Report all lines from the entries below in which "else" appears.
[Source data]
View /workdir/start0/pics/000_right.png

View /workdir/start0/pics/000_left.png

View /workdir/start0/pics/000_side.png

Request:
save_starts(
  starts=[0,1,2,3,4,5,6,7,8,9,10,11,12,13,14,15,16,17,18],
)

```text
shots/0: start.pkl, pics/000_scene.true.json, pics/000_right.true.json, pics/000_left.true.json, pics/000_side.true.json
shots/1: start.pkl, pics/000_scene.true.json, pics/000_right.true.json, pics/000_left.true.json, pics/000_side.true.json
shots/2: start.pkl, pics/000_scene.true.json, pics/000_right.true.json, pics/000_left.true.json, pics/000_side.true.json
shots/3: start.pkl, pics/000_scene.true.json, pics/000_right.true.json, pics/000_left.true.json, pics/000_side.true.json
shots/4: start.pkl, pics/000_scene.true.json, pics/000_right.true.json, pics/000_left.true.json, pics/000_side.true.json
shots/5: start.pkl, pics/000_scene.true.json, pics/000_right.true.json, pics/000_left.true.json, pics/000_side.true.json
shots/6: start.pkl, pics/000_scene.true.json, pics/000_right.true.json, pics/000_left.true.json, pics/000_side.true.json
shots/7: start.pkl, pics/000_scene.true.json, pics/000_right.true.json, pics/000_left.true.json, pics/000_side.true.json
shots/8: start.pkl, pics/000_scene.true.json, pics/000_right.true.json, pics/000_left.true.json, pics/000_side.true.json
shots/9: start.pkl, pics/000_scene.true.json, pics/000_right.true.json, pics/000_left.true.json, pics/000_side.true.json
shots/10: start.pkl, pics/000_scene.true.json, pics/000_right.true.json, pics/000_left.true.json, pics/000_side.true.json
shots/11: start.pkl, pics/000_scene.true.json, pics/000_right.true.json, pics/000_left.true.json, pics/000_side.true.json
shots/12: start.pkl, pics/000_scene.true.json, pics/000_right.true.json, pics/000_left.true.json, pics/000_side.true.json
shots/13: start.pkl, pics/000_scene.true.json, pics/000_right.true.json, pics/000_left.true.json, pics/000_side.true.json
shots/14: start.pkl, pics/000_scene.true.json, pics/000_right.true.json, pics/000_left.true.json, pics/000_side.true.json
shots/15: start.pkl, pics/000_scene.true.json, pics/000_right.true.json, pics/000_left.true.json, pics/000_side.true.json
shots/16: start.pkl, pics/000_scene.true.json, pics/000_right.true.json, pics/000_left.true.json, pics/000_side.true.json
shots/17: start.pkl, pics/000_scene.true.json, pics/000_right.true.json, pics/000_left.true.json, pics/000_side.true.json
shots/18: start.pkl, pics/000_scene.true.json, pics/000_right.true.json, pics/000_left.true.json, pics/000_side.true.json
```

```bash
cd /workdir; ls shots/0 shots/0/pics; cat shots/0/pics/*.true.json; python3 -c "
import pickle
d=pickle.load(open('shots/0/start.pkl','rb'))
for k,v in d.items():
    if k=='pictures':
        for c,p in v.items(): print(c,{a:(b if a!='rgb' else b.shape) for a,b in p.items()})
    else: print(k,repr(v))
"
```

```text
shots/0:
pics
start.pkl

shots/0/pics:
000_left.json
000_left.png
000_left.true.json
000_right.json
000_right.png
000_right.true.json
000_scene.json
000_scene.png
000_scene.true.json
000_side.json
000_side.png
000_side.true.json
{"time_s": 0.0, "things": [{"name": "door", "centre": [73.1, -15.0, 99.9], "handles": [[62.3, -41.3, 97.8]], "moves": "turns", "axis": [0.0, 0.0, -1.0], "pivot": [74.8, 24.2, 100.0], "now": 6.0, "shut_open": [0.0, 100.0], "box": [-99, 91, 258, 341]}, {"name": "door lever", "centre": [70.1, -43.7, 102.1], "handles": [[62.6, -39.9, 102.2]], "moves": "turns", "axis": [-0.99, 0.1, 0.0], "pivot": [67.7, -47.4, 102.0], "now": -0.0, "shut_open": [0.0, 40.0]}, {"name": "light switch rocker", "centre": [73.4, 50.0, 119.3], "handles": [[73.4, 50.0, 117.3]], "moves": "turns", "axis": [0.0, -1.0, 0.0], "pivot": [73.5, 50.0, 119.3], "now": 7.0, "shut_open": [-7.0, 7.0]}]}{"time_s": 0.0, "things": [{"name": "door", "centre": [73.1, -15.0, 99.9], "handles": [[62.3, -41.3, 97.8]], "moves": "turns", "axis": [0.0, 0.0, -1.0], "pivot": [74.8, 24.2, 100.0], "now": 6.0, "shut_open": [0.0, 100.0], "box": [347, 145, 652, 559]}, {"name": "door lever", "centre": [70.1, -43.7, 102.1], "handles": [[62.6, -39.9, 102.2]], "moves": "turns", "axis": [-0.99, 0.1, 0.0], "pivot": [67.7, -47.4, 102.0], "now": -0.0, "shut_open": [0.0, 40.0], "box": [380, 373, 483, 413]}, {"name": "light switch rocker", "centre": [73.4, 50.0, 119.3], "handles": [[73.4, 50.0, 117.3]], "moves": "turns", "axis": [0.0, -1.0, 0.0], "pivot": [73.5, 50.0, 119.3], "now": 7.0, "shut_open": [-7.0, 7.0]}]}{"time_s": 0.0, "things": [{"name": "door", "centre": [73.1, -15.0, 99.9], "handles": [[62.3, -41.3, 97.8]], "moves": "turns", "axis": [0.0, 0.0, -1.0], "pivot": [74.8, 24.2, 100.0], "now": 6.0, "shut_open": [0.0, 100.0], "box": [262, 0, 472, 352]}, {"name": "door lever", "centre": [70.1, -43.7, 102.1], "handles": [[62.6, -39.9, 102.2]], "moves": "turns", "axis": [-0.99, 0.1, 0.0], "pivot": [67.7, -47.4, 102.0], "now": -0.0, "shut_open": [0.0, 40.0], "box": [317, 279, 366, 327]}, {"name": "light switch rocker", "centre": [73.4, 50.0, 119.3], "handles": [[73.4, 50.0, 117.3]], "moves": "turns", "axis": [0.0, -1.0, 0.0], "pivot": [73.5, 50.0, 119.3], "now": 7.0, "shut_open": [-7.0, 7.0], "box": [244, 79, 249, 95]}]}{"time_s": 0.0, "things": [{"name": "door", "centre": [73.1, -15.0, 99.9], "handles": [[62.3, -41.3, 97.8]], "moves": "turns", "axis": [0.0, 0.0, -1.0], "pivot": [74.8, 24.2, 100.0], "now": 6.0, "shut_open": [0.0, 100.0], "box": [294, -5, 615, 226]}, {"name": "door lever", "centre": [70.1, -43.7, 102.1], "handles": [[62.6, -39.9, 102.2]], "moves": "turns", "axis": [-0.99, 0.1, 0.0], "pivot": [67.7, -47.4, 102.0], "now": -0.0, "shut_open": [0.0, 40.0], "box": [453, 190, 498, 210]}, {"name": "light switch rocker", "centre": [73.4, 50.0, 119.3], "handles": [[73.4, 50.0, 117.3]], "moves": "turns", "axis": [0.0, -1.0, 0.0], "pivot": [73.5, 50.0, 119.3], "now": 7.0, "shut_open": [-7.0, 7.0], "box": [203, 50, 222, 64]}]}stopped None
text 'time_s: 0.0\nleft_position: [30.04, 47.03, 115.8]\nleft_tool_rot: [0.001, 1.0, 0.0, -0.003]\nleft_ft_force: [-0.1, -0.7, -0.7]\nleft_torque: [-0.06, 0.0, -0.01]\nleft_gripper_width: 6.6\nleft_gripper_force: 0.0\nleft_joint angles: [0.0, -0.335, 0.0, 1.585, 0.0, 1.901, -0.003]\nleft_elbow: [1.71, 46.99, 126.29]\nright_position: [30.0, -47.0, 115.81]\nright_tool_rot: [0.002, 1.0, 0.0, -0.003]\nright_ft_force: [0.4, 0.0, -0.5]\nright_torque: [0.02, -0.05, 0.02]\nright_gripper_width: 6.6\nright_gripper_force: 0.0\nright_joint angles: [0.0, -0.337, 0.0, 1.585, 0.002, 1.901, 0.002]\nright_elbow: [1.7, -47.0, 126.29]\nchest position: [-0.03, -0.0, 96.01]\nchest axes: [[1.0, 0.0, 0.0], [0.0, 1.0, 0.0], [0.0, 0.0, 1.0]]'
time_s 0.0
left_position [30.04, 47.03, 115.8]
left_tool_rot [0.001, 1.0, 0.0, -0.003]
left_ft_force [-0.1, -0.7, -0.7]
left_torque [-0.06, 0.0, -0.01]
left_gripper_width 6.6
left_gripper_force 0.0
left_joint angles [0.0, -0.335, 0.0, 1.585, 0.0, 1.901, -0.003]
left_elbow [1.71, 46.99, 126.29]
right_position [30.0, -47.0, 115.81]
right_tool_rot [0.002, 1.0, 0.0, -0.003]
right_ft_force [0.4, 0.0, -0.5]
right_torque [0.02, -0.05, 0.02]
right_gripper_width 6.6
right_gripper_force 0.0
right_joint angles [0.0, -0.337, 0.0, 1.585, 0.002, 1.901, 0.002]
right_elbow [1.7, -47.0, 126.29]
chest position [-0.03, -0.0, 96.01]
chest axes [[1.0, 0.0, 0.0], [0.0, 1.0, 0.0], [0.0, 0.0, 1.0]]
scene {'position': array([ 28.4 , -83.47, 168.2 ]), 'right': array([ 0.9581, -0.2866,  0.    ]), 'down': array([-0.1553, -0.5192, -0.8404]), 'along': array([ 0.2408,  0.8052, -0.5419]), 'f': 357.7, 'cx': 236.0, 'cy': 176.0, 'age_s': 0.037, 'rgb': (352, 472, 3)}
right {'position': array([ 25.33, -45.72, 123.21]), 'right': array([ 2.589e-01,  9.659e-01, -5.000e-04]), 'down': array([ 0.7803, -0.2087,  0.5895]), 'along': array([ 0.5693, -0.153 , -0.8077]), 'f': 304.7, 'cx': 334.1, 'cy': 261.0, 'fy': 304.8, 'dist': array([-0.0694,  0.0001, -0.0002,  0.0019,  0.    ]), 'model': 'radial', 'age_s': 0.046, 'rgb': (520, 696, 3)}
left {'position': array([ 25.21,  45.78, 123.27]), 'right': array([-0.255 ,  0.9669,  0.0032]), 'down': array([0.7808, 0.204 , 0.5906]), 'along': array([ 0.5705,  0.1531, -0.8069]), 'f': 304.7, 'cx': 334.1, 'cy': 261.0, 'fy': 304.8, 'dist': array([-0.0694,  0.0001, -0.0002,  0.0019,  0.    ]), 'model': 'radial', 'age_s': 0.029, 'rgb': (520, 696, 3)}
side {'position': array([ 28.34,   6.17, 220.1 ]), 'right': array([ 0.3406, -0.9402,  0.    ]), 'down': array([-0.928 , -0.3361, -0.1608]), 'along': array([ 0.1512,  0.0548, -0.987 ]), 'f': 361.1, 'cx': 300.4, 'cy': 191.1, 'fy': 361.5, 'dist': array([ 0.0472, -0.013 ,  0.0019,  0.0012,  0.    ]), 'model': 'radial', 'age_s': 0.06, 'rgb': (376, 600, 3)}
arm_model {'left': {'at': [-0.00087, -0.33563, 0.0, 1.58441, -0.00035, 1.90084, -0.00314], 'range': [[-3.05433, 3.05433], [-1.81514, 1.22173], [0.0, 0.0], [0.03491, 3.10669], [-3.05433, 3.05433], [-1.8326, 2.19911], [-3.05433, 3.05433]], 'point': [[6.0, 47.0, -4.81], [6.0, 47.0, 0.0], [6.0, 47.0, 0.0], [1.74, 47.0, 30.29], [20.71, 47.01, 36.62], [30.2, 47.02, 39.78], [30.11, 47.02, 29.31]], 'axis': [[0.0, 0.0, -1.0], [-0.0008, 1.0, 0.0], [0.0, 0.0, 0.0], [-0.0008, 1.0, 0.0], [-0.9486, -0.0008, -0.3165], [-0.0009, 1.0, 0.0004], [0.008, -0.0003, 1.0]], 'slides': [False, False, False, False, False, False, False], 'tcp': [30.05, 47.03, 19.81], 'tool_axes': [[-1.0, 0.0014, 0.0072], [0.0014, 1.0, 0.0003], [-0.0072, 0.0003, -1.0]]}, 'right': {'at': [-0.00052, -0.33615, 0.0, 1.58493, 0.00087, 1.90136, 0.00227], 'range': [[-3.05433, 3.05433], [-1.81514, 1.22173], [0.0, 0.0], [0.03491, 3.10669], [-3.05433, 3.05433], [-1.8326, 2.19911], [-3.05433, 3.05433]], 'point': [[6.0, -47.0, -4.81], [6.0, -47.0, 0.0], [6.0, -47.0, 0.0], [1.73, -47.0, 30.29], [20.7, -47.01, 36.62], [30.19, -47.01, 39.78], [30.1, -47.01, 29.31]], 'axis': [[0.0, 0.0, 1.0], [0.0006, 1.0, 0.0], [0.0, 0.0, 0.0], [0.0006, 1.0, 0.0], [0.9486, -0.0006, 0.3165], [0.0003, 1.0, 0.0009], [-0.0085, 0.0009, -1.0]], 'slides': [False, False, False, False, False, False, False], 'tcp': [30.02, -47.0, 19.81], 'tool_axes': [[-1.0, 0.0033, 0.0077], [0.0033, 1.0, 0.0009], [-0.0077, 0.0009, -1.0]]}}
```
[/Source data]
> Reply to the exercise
        for c,p in v.items(): print(c,{a:(b if a!='rgb' else b.shape) for a,b in p.items()})
    else: print(k,repr(v))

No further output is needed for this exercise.